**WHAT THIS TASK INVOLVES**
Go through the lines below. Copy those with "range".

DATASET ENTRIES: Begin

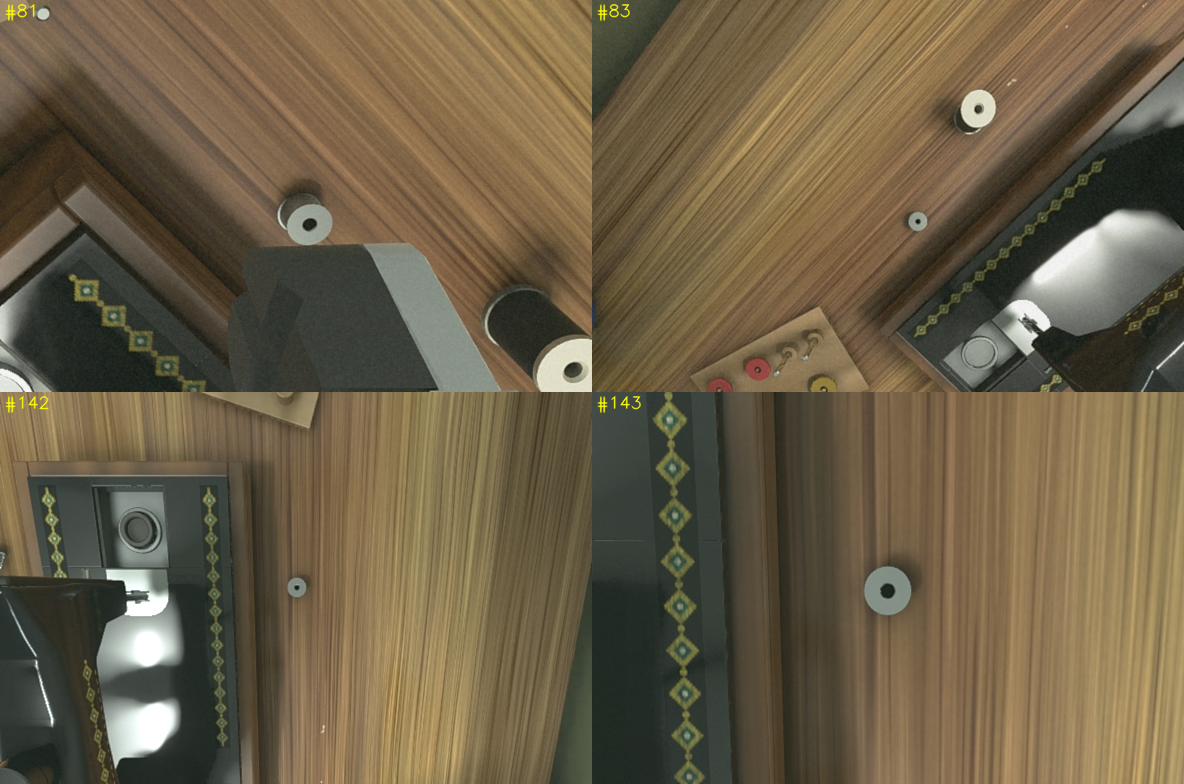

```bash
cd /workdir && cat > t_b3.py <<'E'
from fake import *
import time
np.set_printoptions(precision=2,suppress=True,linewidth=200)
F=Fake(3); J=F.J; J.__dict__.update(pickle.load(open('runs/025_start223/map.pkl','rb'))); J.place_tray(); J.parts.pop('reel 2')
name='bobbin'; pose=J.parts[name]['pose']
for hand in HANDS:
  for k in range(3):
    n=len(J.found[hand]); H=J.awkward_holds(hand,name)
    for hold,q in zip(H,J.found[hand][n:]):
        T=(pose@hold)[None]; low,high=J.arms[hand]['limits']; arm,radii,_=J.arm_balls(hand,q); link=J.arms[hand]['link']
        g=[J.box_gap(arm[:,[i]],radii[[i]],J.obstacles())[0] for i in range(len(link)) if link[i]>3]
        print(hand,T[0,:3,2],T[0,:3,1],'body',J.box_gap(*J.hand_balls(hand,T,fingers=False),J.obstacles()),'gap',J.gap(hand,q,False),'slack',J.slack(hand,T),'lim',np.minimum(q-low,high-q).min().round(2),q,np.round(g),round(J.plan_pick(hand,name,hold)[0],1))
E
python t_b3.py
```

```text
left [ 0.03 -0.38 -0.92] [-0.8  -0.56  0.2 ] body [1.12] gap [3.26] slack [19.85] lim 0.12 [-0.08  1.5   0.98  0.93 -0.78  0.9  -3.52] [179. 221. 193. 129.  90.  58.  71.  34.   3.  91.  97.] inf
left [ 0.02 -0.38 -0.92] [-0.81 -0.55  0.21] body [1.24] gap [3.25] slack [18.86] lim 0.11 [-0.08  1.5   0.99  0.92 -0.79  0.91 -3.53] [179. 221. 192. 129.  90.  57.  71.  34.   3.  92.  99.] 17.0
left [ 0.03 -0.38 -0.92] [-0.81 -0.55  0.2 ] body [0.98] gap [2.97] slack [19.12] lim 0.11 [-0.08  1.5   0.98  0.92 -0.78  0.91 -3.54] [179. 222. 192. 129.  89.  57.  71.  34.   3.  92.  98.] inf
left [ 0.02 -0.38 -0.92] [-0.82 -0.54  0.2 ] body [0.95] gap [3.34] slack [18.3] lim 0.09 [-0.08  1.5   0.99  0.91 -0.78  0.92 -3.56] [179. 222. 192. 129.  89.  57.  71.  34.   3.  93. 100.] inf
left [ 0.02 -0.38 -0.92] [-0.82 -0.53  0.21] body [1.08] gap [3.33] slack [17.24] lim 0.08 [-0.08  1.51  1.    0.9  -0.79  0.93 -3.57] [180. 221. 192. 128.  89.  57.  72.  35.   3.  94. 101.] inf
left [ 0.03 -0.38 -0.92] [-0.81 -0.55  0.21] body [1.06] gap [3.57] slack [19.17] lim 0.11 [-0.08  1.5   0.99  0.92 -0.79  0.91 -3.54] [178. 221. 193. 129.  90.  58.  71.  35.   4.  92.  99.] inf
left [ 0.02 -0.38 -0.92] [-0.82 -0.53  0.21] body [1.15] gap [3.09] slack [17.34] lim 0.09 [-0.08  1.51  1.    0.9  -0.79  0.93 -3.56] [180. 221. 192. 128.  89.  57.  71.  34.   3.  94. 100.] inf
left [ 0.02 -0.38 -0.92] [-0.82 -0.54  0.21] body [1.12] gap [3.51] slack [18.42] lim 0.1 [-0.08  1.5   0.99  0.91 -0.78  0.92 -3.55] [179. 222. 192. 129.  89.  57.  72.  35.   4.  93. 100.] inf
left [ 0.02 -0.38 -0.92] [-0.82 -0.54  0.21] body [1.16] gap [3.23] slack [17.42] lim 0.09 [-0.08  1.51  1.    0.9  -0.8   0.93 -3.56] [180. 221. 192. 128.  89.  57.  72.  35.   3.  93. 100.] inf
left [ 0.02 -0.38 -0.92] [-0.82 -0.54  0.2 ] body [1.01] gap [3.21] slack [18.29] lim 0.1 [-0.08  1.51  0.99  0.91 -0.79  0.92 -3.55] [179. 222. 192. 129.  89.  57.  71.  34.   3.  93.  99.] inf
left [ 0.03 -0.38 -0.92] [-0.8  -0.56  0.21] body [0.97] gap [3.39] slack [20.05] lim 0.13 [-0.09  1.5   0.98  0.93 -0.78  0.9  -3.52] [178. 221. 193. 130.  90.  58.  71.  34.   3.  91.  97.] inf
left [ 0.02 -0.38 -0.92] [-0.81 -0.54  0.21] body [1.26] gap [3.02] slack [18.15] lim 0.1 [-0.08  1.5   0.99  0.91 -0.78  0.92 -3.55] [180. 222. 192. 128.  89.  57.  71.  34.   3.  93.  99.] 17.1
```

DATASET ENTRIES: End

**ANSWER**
  for k in range(3):
        g=[J.box_gap(arm[:,[i]],radii[[i]],J.obstacles())[0] for i in range(len(link)) if link[i]>3]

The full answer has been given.